Non si tratta della prima volta che i due si incontrano.  «Il Papa ed Emma Bonino si erano incontrati più volte negli anni scorsi intessendo un dialogo soprattutto sul tema dei migranti. Tanto che Francesco nel 2016 aveva detto che Bonino “ha offerto il miglior servizio all’Italia per conoscere l’Africa”» continua Avvenire.

 

Non ci è chiaro cosa avrebbe fatto la Bonino per l’Africa: sappiamo che per un periodo si era trasferita al Cairo, dove si diceva stesse studiando l’arabo; qualche cristiano copto incontrato in quegli anni rivelò inquietudine per la presenza in Egitto negli anni turbolenti della «Primavera Araba» della Bonino, notoriamente legata al finanziere internazionale Giorgio Soros, al punto da essere tra gli happy few invitati al suo terzo matrimonio anni fa.

 

Ma ci sono ancora più episodi: chi scrive ricorda l’oltraggio di tanti sostenitori che, recatisi alla Marcia per la Vita il 10 maggio 2015 – camminata che per qualche ragione terminava a San Pietro con l’Angelus del Bergoglio che la snobbava – si ritrovavano sui giornali, l’indomani, la foto della Bonino col turbante che abbracciava il pontefice in Vaticano ad una qualche iniziativa per i bambini.

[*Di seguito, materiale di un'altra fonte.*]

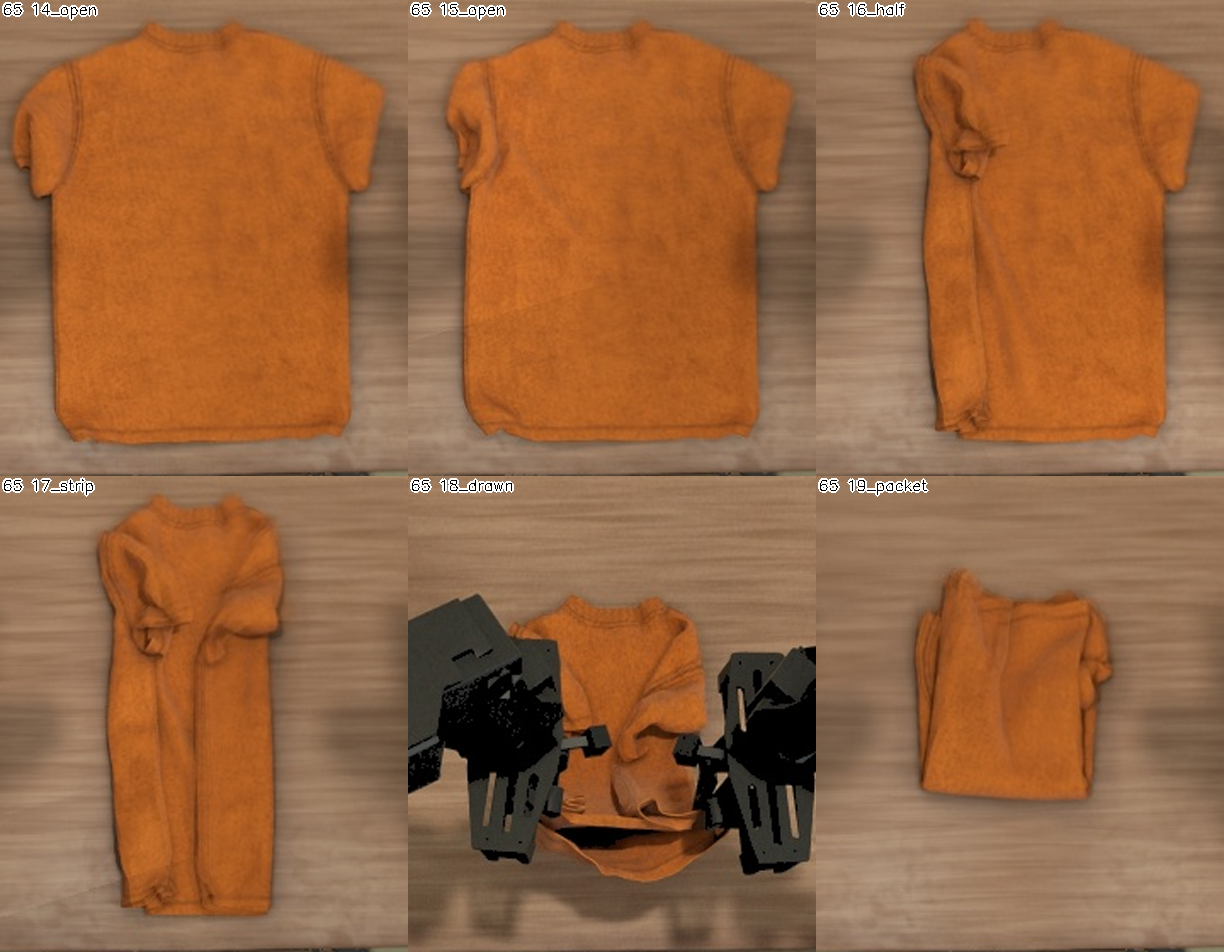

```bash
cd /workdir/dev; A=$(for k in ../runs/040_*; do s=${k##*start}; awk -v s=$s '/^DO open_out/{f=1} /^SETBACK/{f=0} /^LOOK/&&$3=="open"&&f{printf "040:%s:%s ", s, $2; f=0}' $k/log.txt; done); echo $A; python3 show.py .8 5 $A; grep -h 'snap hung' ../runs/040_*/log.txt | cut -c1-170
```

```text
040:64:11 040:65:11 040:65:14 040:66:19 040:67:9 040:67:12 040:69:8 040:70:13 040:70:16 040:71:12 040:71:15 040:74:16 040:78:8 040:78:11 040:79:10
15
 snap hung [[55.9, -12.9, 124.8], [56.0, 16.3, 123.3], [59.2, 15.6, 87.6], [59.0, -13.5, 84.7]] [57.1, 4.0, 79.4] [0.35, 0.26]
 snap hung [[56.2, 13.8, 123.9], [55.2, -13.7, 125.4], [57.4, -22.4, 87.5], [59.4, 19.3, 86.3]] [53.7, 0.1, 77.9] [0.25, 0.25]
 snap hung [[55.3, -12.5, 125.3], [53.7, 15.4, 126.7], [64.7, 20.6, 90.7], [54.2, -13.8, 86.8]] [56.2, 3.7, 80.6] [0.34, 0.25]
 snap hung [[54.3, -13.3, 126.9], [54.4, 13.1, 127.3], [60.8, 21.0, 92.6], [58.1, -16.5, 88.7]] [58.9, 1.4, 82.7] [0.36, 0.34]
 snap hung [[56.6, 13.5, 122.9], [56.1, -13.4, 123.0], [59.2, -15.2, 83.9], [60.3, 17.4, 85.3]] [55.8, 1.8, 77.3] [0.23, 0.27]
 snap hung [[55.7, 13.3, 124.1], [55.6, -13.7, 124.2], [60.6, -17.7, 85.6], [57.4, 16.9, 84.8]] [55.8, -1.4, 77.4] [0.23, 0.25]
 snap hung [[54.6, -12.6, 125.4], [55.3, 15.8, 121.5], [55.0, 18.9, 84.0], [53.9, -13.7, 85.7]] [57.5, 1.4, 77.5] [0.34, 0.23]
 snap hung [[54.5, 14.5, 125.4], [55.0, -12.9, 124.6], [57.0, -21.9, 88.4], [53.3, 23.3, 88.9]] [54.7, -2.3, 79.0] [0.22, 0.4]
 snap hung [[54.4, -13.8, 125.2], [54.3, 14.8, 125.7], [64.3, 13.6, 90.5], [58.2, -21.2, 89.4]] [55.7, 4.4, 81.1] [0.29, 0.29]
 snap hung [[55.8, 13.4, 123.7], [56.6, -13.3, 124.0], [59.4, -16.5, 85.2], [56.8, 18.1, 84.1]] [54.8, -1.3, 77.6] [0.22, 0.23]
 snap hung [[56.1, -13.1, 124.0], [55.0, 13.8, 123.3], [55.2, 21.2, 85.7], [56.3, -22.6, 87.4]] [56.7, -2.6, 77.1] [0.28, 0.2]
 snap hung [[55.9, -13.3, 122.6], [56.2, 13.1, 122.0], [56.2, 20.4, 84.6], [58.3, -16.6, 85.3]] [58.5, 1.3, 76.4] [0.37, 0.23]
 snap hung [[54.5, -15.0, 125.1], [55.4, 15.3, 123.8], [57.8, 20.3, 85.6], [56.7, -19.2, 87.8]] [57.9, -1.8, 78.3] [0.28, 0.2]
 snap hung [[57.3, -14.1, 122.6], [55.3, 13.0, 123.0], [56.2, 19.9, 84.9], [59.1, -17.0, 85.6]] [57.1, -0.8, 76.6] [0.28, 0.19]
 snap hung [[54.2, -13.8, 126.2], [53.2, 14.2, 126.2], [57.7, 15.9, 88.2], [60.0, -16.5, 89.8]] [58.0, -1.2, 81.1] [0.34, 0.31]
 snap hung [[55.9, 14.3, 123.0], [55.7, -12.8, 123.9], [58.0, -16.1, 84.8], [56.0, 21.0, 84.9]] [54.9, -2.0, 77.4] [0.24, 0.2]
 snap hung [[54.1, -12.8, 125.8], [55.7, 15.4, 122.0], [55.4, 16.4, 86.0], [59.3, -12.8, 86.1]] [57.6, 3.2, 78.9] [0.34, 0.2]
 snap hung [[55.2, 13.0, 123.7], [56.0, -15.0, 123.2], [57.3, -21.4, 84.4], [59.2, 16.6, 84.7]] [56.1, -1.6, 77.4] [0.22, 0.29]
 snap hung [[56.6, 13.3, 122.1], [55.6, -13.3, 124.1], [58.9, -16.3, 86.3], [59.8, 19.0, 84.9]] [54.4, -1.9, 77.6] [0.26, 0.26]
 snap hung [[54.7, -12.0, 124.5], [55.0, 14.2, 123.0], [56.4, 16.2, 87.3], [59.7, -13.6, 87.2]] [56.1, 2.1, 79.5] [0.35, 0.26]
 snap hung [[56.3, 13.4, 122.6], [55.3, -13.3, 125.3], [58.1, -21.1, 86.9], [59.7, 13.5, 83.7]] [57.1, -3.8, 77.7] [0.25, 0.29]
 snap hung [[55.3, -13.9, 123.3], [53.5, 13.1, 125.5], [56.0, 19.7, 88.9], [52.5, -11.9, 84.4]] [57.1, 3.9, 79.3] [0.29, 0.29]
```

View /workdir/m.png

Più che ai bambini trucidati nel grembo materno, al papa interessavano i bambini dell’iniziativa «Fabbrica della pace» da presentare alla FAO.

 

Ora, siccome non lo fa Avvenire, tocca a noi ricordarci come i cattolici ricordano la Bonino – vera, grande eroina del feticidio in Italia, ben prima che esso fosse legalizzato dalla legge 194/78.

 

Neera Fallaci, sorella minore della più famosa Oriana, nel 1976 intervistava la giovine Bonino per la rivista Oggi: «tra il febbraio e la fine di dicembre del 1975, gli interventi per aborto del CISA [Centro Italiano Sterilizzazione ed Aborto, il nome preso dalla villa per volontà di Marco Pannella, ndr] sono stati 10.141».

 

Secondo quanto riportato, agli aborti la Bonino provvede di persona – ciò sarebbe dimostrato da una oramai notissima fotografia che circola da decenni, per l’aborto la Bonino si serviva di uno strumento fai-da-te, la pompa di una bicicletta.

 

Il bambino abortito prima di finire nella spazzatura veniva aspirato dentro un vasetto della marmellata opportunamente svuotato: «alle donne non importa nulla che io non usi un vaso acquistato in un negozio di sanitari, anzi, è un buon motivo per farsi quattro risate».

 

Come noto, sugli aborti di quel tempo scrisse un libro-manuale l’attuale ministro della Famiglia del governo Meloni Eugenia Roccella, l’indimenticato Aborto Facciamolo da noi. La Roccella è poi entrata in tutt’altro giro, quel sempiterno network democristiano di vescovi Family Day che è riuscito ad infiltrarsi anche nell’attuale compagine di governo. Resta il fatto che l’abolizione della 194 non è reclamata né dal ministro né da vari minion del sedicente mondo pro-life italiano.

 

I racconti del pre-1978 – prima della legalizzazione dell’aborto in Italia con la 194 – descrivevano una bella villa sui colli, dove un ginecologo a nome Giorgio Conciani eseguiva clandestinamente aborti in quantità. Il Conciani dopo aver allargato il campo con battaglie per l’eutanasia, finirà radiato dall’ordine dei medici e poi suicida, impiccato in cantina, nel 1997.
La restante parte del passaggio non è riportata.